Hari Ini, Rektorat UIKA Bogor Klarifikasi Mahasiswi yang Mengaku Dapat Perlakuan Mesum dari Oknum Dosen

BOGORIN.ID – Pihak Rektorat Kampus UIKA Bogor buka suara soal curhatan seorang yang mengaku mahasiswi mendapat perlakuan mesum dari seorang Dosen di kampus tersebut. Wakil Rektor III Bidang Pengelolaan Sumberdaya UIKA, Dedi Supriadi mengatakan, pihaknya telah mengetahui video viral yang diunggah melalui akun tiktok @mahasiswauika.

“Kam akan klarifikasi pada dosen bersangkutan dan mencari mahasiswi itu supaya ada keterangan dari dua belah pihak. Kasus ini perlu diselidiki seoptimal mungkin,” terang Dedi Supriadi kepada wartawan.
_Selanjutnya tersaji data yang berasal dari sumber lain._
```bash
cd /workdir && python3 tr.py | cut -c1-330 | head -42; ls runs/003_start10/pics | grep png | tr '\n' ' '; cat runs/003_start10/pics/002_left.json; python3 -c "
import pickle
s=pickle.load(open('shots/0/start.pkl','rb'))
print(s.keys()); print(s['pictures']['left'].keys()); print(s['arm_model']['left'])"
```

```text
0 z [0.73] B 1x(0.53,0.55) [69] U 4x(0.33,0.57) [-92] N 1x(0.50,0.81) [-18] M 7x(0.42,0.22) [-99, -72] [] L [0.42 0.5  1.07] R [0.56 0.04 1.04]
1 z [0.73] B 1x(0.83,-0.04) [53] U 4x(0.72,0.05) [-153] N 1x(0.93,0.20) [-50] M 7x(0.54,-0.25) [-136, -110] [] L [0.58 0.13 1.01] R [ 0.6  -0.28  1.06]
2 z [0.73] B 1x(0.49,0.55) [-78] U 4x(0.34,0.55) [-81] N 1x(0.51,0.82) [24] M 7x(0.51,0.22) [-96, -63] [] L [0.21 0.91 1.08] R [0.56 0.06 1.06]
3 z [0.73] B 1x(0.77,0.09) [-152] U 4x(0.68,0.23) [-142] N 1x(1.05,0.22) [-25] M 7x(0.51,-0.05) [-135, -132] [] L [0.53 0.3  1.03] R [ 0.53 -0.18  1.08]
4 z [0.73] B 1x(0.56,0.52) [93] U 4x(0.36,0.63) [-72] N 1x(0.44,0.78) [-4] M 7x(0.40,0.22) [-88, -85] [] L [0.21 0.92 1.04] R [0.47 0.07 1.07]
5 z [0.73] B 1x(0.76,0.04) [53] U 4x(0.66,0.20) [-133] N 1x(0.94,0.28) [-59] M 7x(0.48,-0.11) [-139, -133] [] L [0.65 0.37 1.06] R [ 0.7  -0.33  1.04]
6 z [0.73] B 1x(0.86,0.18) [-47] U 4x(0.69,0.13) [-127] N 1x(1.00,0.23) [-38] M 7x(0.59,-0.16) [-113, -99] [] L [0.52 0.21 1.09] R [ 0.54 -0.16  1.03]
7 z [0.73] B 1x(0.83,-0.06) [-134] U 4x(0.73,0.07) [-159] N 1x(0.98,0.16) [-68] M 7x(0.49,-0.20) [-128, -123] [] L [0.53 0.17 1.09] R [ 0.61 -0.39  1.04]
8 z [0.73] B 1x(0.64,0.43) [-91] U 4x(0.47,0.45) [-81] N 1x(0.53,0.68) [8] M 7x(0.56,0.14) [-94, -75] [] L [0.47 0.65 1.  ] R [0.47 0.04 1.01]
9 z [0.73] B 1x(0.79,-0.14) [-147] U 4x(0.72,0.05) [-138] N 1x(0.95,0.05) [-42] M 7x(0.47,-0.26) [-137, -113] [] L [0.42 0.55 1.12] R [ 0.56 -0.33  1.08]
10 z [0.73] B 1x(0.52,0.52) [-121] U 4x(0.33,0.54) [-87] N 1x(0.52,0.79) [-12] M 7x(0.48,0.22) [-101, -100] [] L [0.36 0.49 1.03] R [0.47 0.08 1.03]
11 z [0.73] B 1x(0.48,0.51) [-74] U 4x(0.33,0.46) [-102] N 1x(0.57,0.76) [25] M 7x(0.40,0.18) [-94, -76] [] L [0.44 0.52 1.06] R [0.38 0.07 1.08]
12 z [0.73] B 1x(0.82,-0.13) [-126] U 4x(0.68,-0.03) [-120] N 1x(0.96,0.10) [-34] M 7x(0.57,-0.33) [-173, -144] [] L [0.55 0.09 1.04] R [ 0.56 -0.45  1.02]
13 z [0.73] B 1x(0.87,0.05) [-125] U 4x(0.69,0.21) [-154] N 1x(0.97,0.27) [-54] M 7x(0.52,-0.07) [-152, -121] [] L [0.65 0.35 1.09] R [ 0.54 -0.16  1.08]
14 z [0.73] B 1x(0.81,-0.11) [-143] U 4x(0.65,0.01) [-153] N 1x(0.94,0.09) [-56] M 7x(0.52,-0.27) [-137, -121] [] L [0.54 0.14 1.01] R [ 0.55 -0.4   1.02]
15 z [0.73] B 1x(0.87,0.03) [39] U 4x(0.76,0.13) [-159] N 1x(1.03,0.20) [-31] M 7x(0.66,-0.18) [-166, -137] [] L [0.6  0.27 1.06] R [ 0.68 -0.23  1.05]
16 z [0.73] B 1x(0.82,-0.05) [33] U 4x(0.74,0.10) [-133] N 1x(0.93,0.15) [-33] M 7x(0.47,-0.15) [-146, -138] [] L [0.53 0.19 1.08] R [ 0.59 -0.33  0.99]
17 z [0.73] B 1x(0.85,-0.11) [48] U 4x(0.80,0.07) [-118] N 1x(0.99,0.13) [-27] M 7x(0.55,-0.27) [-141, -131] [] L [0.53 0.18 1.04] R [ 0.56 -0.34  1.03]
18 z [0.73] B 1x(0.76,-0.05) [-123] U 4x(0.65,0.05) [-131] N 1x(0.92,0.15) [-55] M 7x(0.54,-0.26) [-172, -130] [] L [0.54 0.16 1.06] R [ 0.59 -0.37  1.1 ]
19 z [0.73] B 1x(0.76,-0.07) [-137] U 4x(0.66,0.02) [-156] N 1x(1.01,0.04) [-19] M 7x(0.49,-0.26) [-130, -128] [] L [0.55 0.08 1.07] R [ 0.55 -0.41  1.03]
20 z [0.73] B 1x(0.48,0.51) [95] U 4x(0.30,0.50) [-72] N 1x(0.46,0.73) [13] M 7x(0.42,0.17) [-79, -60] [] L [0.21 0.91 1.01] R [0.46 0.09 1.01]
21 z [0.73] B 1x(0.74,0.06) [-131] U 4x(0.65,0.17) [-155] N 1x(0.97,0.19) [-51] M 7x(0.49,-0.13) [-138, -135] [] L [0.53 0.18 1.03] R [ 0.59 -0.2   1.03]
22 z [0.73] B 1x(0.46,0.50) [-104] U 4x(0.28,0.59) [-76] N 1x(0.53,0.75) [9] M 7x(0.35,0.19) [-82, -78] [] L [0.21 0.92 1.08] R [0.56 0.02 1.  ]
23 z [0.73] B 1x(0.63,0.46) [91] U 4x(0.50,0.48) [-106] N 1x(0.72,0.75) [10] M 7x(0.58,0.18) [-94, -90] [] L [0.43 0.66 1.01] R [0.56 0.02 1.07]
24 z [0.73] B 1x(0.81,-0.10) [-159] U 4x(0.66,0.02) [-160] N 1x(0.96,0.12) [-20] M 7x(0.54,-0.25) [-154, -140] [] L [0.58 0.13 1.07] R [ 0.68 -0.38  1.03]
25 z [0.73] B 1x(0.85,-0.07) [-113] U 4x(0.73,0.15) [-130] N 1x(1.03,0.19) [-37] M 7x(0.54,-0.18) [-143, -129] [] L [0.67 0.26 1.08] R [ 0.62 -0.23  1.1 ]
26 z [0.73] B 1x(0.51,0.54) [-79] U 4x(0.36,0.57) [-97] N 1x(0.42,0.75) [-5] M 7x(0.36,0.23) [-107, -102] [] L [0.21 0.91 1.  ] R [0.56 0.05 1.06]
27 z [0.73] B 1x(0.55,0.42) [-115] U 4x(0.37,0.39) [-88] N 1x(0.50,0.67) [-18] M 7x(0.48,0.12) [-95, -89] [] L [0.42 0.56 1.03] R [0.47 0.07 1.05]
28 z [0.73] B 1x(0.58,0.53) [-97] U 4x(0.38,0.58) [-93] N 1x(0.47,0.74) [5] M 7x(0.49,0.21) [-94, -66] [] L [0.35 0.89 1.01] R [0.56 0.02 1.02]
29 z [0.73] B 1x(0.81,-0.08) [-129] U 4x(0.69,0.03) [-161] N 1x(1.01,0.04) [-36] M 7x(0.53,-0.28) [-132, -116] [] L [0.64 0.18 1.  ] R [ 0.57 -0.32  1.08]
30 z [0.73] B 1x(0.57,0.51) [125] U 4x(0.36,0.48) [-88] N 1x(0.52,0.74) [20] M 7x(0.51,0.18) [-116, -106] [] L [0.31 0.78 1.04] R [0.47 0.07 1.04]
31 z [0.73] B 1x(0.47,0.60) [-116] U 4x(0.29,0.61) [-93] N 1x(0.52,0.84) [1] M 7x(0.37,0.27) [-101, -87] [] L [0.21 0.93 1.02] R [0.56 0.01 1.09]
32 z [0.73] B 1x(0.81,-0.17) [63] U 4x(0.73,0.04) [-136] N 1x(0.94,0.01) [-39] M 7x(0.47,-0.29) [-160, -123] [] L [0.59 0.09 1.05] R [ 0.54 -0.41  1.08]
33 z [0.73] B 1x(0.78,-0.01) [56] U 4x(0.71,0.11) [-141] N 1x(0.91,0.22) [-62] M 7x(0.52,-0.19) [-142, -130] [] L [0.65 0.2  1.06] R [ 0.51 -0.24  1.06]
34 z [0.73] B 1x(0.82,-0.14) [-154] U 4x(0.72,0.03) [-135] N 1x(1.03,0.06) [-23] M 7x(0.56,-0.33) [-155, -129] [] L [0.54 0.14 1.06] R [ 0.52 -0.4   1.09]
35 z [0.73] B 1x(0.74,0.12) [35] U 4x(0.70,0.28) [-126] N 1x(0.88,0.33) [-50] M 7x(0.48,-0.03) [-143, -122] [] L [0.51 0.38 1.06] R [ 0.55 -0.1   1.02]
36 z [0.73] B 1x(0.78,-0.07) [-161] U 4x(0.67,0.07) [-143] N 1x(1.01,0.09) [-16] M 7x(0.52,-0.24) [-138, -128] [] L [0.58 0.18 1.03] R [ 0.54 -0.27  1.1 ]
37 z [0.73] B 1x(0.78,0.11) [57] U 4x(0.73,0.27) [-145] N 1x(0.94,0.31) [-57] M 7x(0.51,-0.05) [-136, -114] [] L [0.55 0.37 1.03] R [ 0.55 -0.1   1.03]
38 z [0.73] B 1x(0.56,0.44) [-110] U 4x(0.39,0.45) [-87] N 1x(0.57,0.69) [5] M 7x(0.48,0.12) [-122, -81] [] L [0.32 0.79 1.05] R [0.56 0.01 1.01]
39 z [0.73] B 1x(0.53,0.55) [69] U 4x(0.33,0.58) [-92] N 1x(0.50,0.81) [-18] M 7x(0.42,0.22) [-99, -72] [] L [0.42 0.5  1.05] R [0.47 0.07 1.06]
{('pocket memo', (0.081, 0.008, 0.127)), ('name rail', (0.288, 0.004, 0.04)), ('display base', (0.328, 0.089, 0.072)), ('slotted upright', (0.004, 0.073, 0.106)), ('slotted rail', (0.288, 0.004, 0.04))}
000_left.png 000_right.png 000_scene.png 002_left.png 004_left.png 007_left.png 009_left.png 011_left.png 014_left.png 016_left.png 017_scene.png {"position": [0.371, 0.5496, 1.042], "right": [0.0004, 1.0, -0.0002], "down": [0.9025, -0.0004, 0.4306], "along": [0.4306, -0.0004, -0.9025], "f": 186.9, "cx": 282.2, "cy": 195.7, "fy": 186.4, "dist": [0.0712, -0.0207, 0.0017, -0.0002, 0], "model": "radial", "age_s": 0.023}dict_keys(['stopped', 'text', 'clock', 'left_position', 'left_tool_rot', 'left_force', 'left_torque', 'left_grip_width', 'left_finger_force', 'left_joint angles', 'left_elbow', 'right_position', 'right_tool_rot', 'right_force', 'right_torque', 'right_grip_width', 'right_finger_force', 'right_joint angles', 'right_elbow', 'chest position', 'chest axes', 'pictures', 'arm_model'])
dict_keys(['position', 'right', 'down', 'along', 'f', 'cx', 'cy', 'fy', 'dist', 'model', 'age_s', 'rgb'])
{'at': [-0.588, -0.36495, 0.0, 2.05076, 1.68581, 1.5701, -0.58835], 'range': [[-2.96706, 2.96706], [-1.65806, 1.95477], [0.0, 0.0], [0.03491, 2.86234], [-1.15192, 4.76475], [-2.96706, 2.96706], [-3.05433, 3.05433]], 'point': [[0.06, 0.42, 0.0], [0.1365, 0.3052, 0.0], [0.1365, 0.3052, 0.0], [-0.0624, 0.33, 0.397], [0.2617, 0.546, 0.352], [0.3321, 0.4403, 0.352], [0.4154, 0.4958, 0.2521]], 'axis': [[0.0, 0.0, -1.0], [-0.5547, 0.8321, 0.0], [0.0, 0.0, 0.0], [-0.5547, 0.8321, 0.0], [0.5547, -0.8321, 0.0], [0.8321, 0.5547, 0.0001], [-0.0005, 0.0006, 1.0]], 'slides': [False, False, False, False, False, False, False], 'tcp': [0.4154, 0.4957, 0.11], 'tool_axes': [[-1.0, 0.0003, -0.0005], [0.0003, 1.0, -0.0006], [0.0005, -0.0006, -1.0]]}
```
Rencananya klarifikasi akan dilakukan hari ini, Senin 2 Oktober 2023. Koordinasiakan dilakukan di tingkat Kampus UIKA Bogor pada pukul 08.00 WIB dan kemudian dilanjutkan dengan koordinasi bersama para wakil dekan 3 pada pukul 11.00 WIB. Pihak Kampus juga akan memanggil dosen yang disebut dalam curhatan tersebut dan juga meminta keterangan langsung dari pihak mahasisiwi yang mengaku sebagai korban.

“Jika betul, pasti kami akan lakukan tindakan sesuai aturan yang berlaku di Kampus UIKA. Pelaku bisa diberhentikan,” tegas dia.

Sebelumnya, curhatan seorang yang mengaku mahasiswi UIKA Bogor viral di Jagat Maya. Melalui akun Tiktok @mahasiswauika, menyebutkan bahwa salah satu mahasiswi memberanikan diri untuk mempublis kelakuan dosennya itu.

“Hari ini aku mulai memberanikan diri untuk speak-up karena aku sudah tidak tahan lagi pendam ini semua. Entah apa yang ada di dalam pikiran dosenku yang terus menerus mengajak aku untuk,” ungkap unggahan itu.

Kemudian, dalam postingan tersebut disampaikan bahwa sang dosen tak habisnya mengajak mahasiswi yang tidak disebutkan namanya itu untuk melakukan enam hal. Berikut poinnya yang disampaikan:

  1. Video call
  2. Chatting Whatsapp dengan menyuruhku untuk mengirim photo ku yang tidak berbusana.
  3. Terkadang mengirim pesan atau pesan suara dengan sebutan “yang/yg”
  4. Mengajak bertemu berdua di luar kampus. Entah di Puncak, Reddorz, Bekasi, Sukabumi. Yang jelas, mengajak untuk bertemu berdua di tempat sepi yang jauh dari mahasiswa.
  5. Ketika bertemu dosenku di kampus dengan temanku M, beliau ini selalu mengarahkan pandangan matanya ke dada temanku dengan tatapan mesum.
  6. Beliau sering tiba-tiba mengirim photo selfie/aktivitasnya.

Dalam akhir postingan, ia berharap pihak kampus melindunginya karena telah mempublikasikan perlakuan dosen mesum tersebut.

“Aku berharap dapat segera lulus dari kampus ini dan mendapatkan perlindungan dari pihak kampus. Terima kasih,” tutup dia.